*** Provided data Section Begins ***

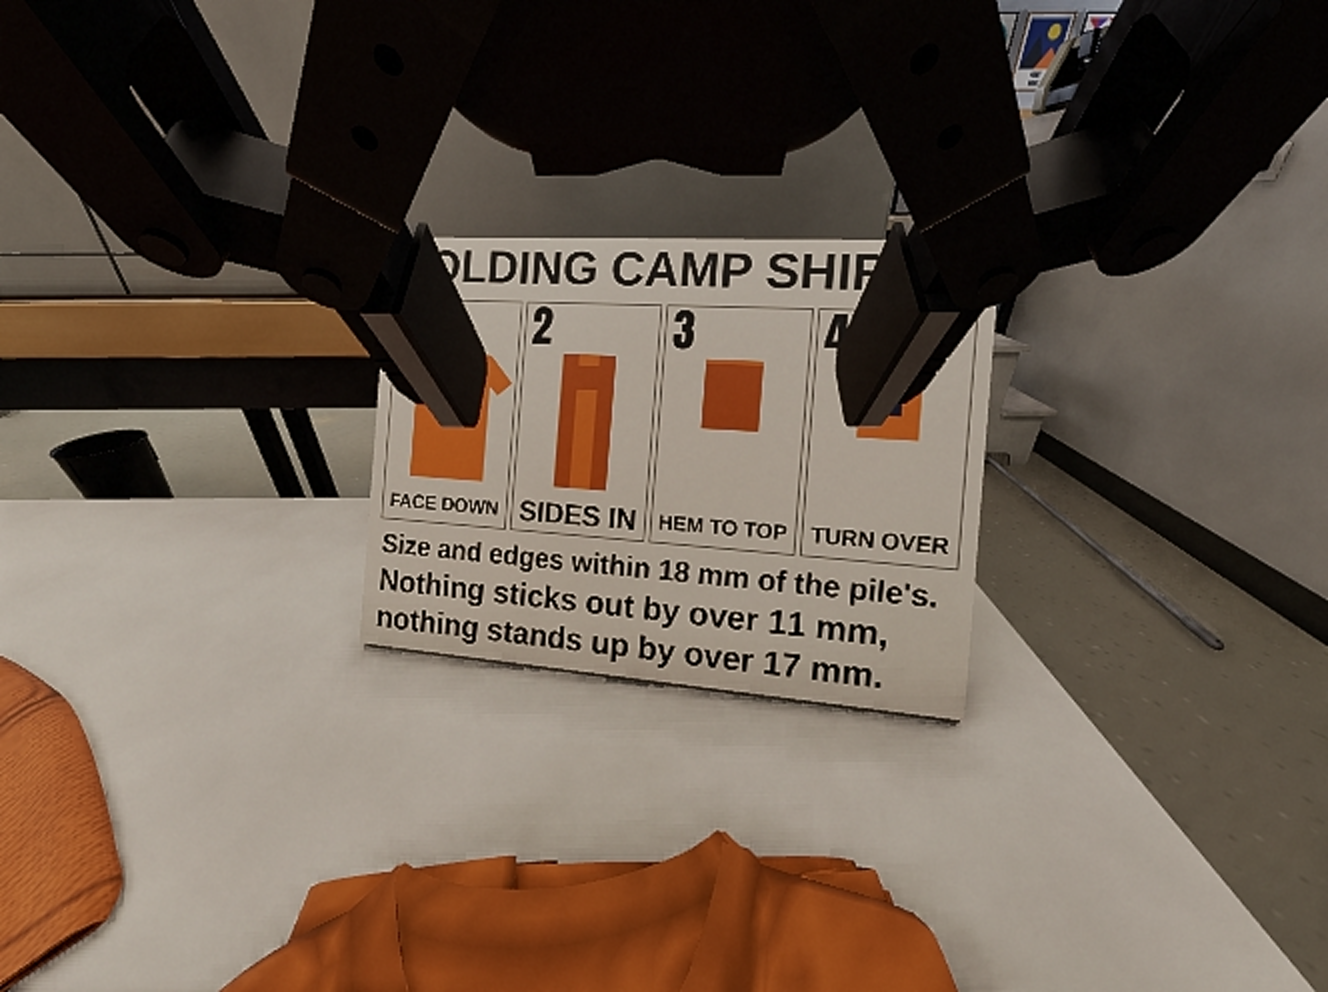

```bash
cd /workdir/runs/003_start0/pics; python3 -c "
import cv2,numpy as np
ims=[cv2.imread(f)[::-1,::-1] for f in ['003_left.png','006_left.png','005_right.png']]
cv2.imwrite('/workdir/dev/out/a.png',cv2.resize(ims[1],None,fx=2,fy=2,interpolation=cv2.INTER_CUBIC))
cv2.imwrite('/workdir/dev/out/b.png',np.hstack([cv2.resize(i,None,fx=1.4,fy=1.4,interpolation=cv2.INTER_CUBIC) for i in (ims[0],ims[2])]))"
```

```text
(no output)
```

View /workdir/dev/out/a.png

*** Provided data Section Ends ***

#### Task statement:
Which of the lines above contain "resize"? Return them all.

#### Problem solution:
cv2.imwrite('/workdir/dev/out/a.png',cv2.resize(ims[1],None,fx=2,fy=2,interpolation=cv2.INTER_CUBIC))
cv2.imwrite('/workdir/dev/out/b.png',np.hstack([cv2.resize(i,None,fx=1.4,fy=1.4,interpolation=cv2.INTER_CUBIC) for i in (ims[0],ims[2])]))"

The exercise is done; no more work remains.